Sulfide concentrations (A), sulfate concentrations (B), cell concentrations (C), and available Gibbs free energy (ΔG) per mole of electrons transferred (D) in cultures of strain DS80 grown autotrophically with S⁰ provided as electron donor and acceptor (S⁰ disproportionation). S⁰ was provided in the bulk medium (control) or was sequestered in dialysis membranes (pore sizes of 12 to 14 kDa or 6 to 8 kDa) to prevent physical contact with the bulk mineral.

FIG 5

Fe(II) concentrations (A) and cell concentrations (B) in cultures of strain DS80 grown autotrophically with H₂ as electron donor and ferrihydrite as electron acceptor.
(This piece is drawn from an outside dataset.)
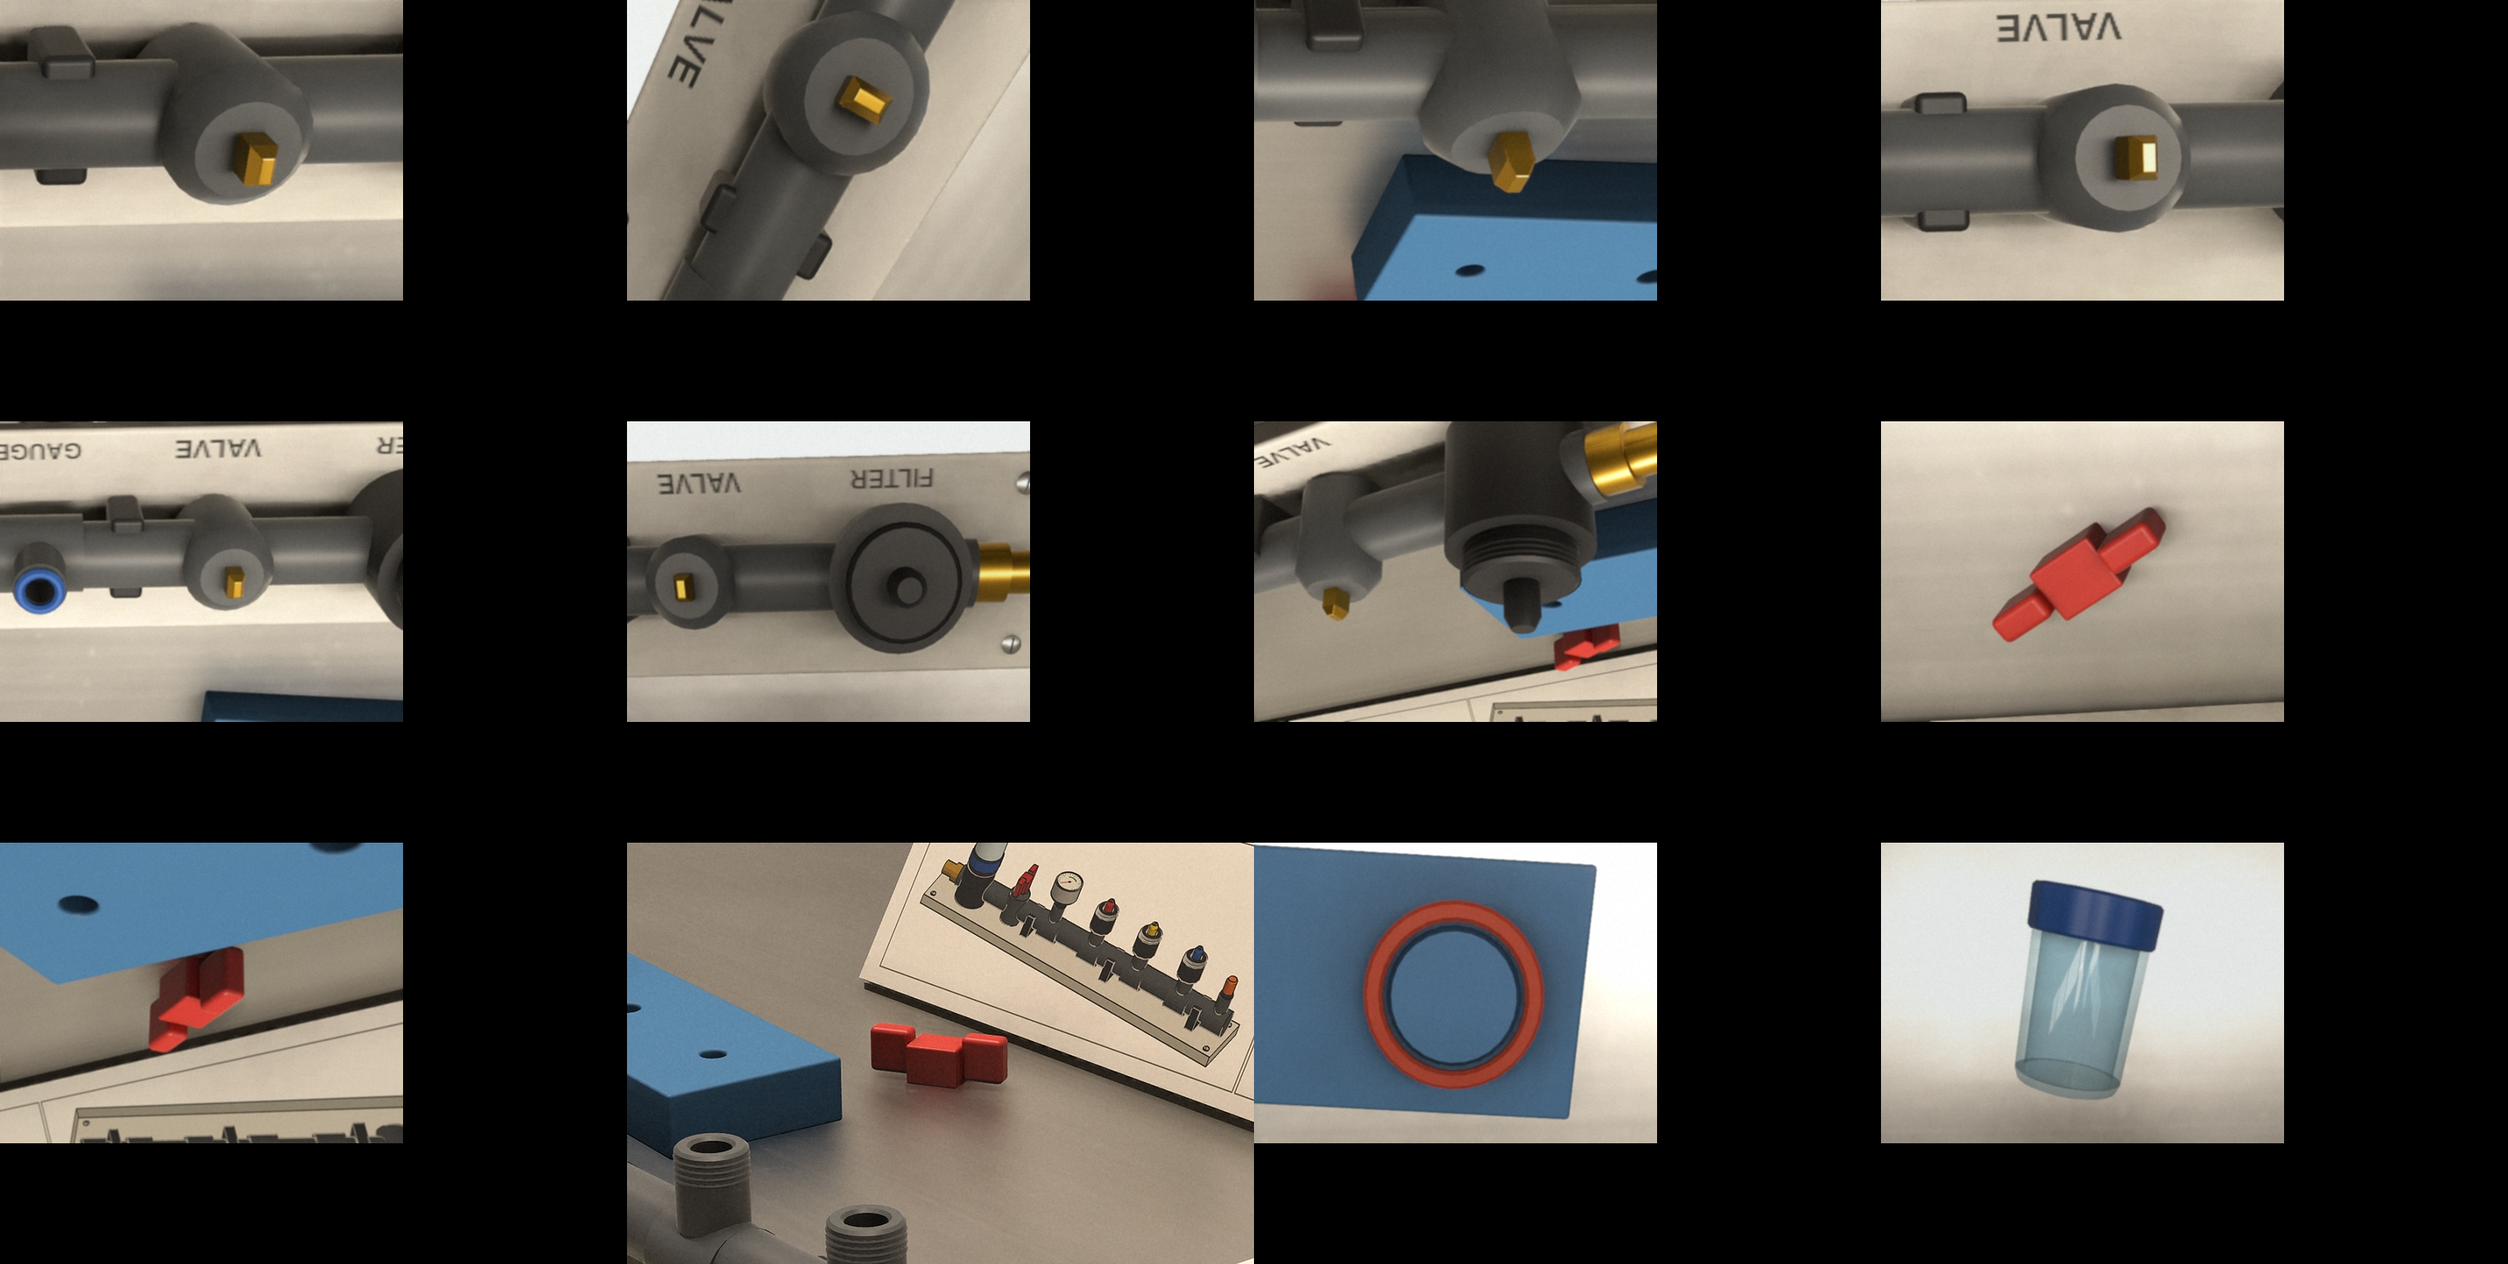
Ferrihydrite was provided in the bulk medium (control) or was sequestered in dialysis membranes (pore sizes of 12 to 14 kDa or 6 to 8 kDa) to prevent physical contact with the bulk mineral. Note the scale difference in the y axis of panel B with respect to other growth conditions.

FIG 6

As(V) concentrations (A), Fe(II) concentrations (B), and cell concentrations (C) in cultures of strain DS80 grown autotrophically with realgar (α-As₄S₄) as electron donor and Fe(III) (provided as ferric sulfate) as electron acceptor. Realgar was provided in the bulk medium (control) or was sequestered in dialysis membranes (pore sizes of 12 to 14 kDa or 6 to 8 kDa) to prevent physical contact with the bulk mineral. Note the scale difference in the y axis of panel C with respect to other growth conditions.